健康診断を毎年一回、繰り返し受けることで大きな病気の早期発見、予防に結びつけることができます。積極的に受診しましょう。


大阪市における高齢者特別清掃事業従事者の健康と生活

黒田研二らは、ホームレス者が多くを占める大阪市の高齢者特別清掃事業従事者を対象に、平成15年度~17年度の 3年間、健康診査と健康相談活動を実施した。そのデータを、平成15年度国民健康・栄養調査結果と比較するとともに、17年度受診者を野宿群と簡宿群に区分し、生活・健康状態の比較を行い、ホームレス者の健康実態を分析した。

ホームレス者は国民一般と比べて、(1) 身長、体重平均値からみて体格が小さく、やせの比率が高い、(2) 重度高血圧の率は 4倍程高い、(3) 低栄養状態にある人の比率が高い。

一方で、(4) 血糖値については糖尿病のおそれのある 140mg/dl以上の人の比率が 1割を超えている、(5) 肥満と区分される人もホームレス者の 2割ほどにみられ、血中脂質の値が正常範囲より高い人も 1~2割を占めている、といった課題が見いだされた。

野宿群を簡宿群と比較すると、野宿群では不眠、ストレスなどの問題を訴える人の比率が高い、食事内容が貧困で低栄養状態の率が高い、歯の状態にも問題が多い、胸部レントゲン判定で要医療者の率が高い、重症高血圧の率が高いなどが明らかになった。

一方、3年間、健診と健康相談の活動を継続することにより、ホームレス者において自分の健康状態、とくに血圧値に対する意識が高まって、高血圧治療を継続する人、血圧を自分で測定する人が増加した。

高血圧や糖尿病などの生活習慣病管理や歯科治療のため、ホームレスであっても通院治療が保障される体制を作り出す必要がある。

無料低額診療事業のほか医療扶助の単独給付を認めるなどによって、柔軟に対応することが要請されている。

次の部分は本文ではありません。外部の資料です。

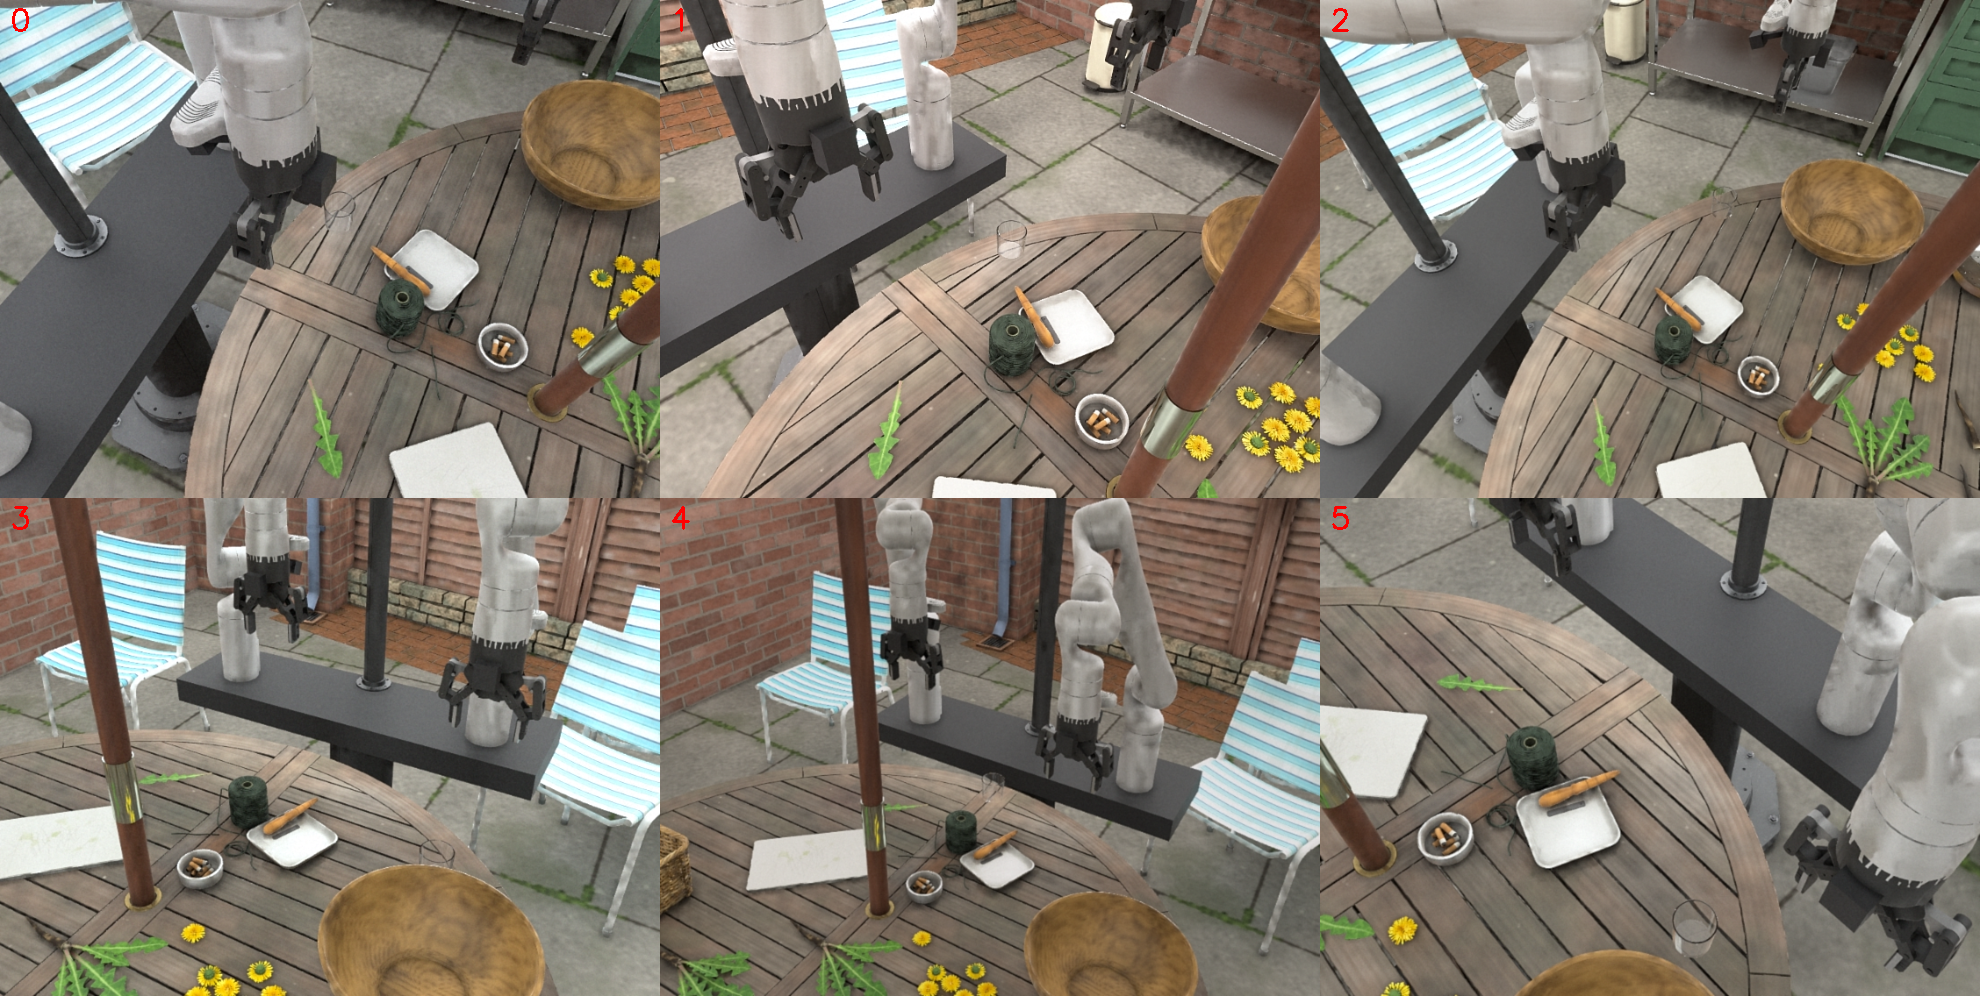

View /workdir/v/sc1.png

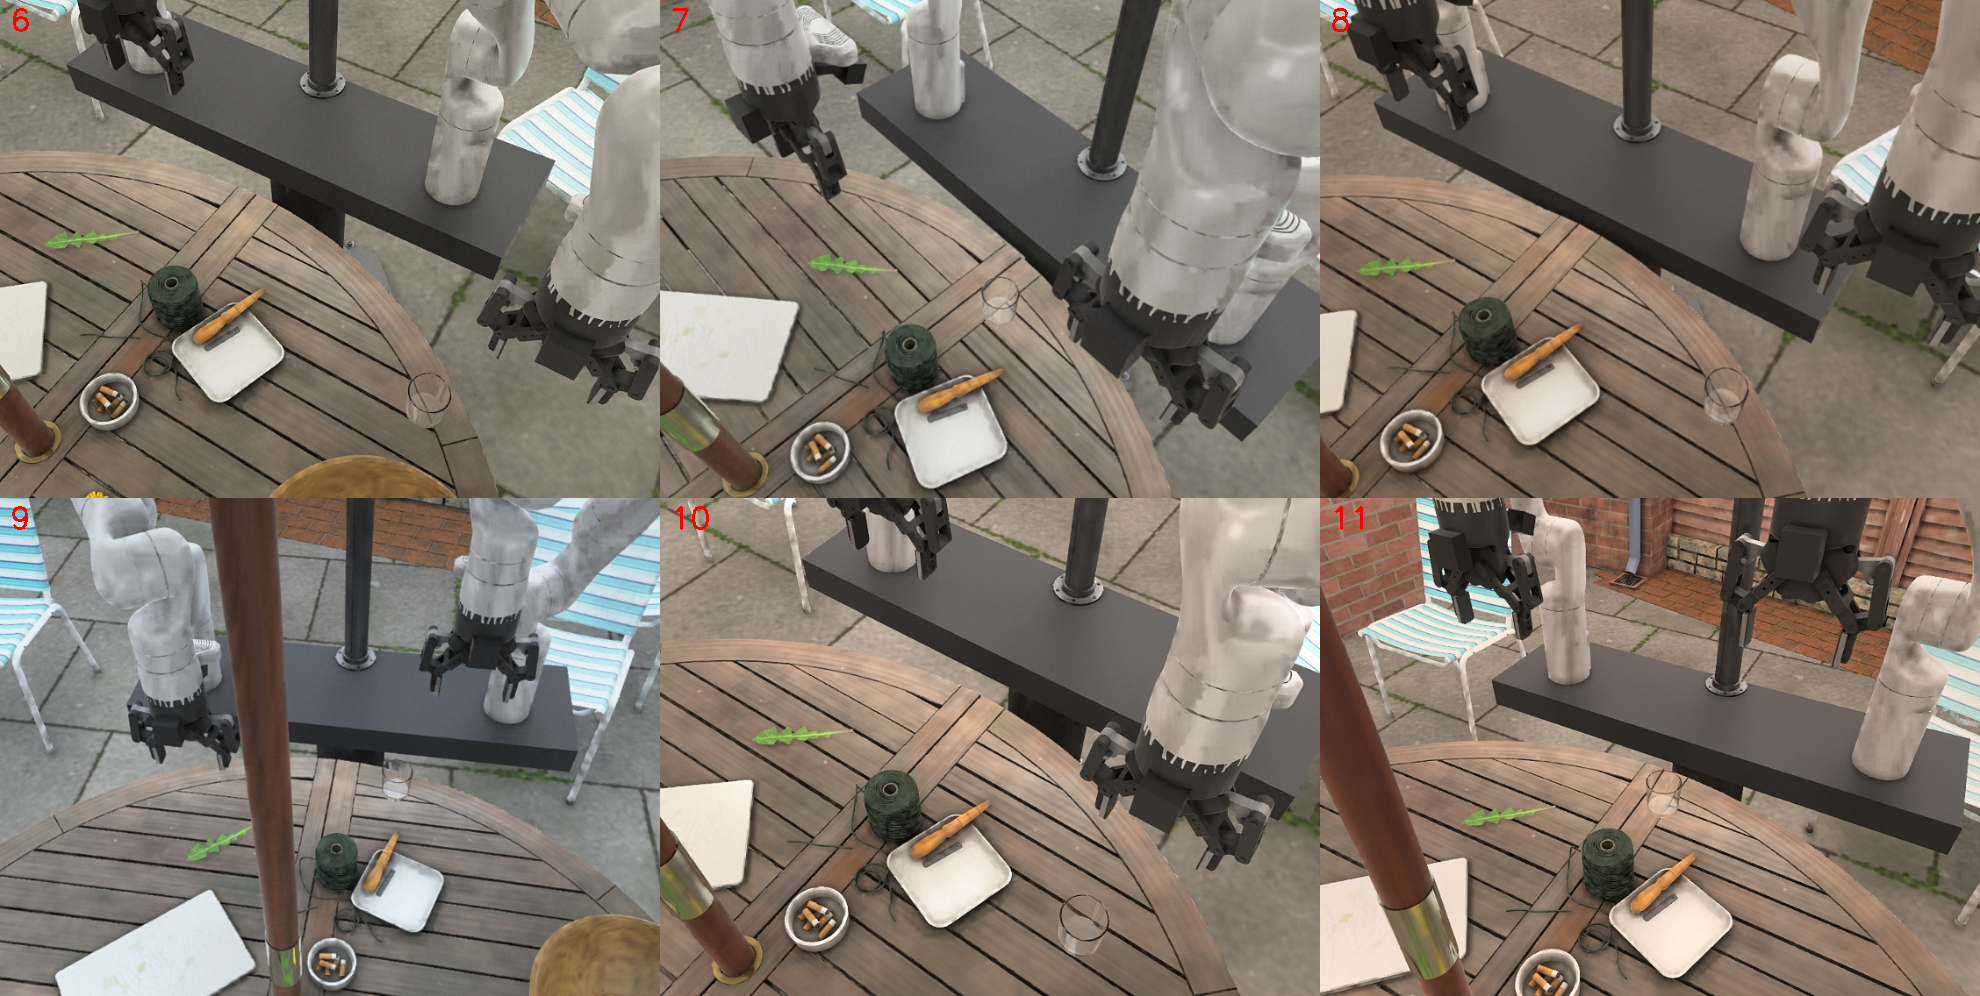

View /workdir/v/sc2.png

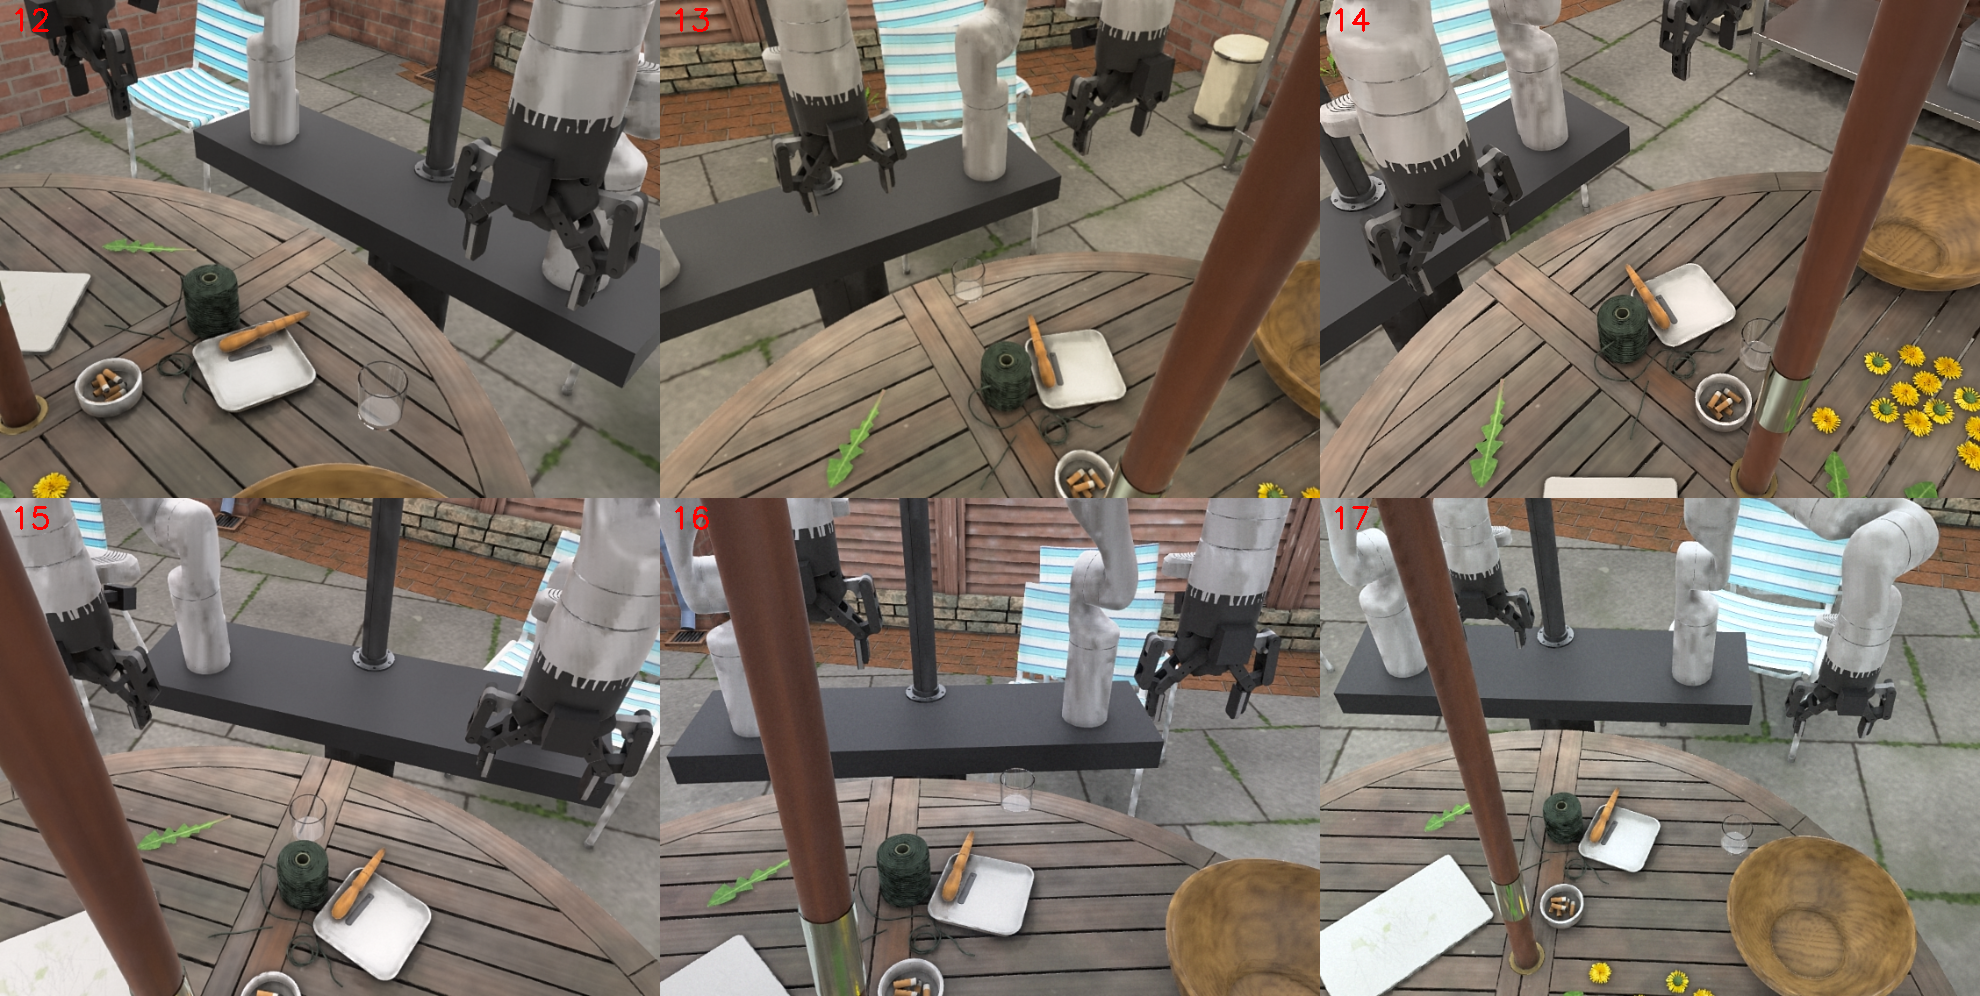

また、食の改善が必要であり、経済的貧困からくる食の欠損に対する食事供給の事業、食への意識を高め生活習慣病の予防を図る活動が求められている。-ホームレス者の医療ニーズと医療保障システムのあり方に関する研究/平成17年度 総括・分担研究報告書よりー


NPO法人 釜ヶ崎支援機構お仕事支援部が発行する登録カードについて

西成労働福祉センターが発行する輪番就労の登録カードと、釜ヶ崎支援機構お仕事支援部が発行する登録カードとは、全く別のものです。そんな分かり切ったことを、改めて確認するのは、「登録したんだから、仕事紹介するだろう、現金仕事、それはいつ?」との期待が大きすぎるからです。確かに、お仕事支援部では、本当にまれに現金仕事を紹介していますが、登録者全員が輪番で回せるような仕事は少ないし、仕事の量も限られています。誠に心苦しい状況ですが、ご理解ください。

釜ヶ崎支援機構は、無料職業紹介所ですが、現金仕事を紹介するところではありません。日雇、建設土木以外の仕事を探すお手伝いをするところと理解してください。

生活保護申請を前提としたお仕事探しのお手伝いもしています。どしどし活用してください。


告知:釜ヶ崎支援機構事務局長 松繁逸夫は、6月20日付でNPO釜ヶ崎を退職いたしましたのでお知らせします。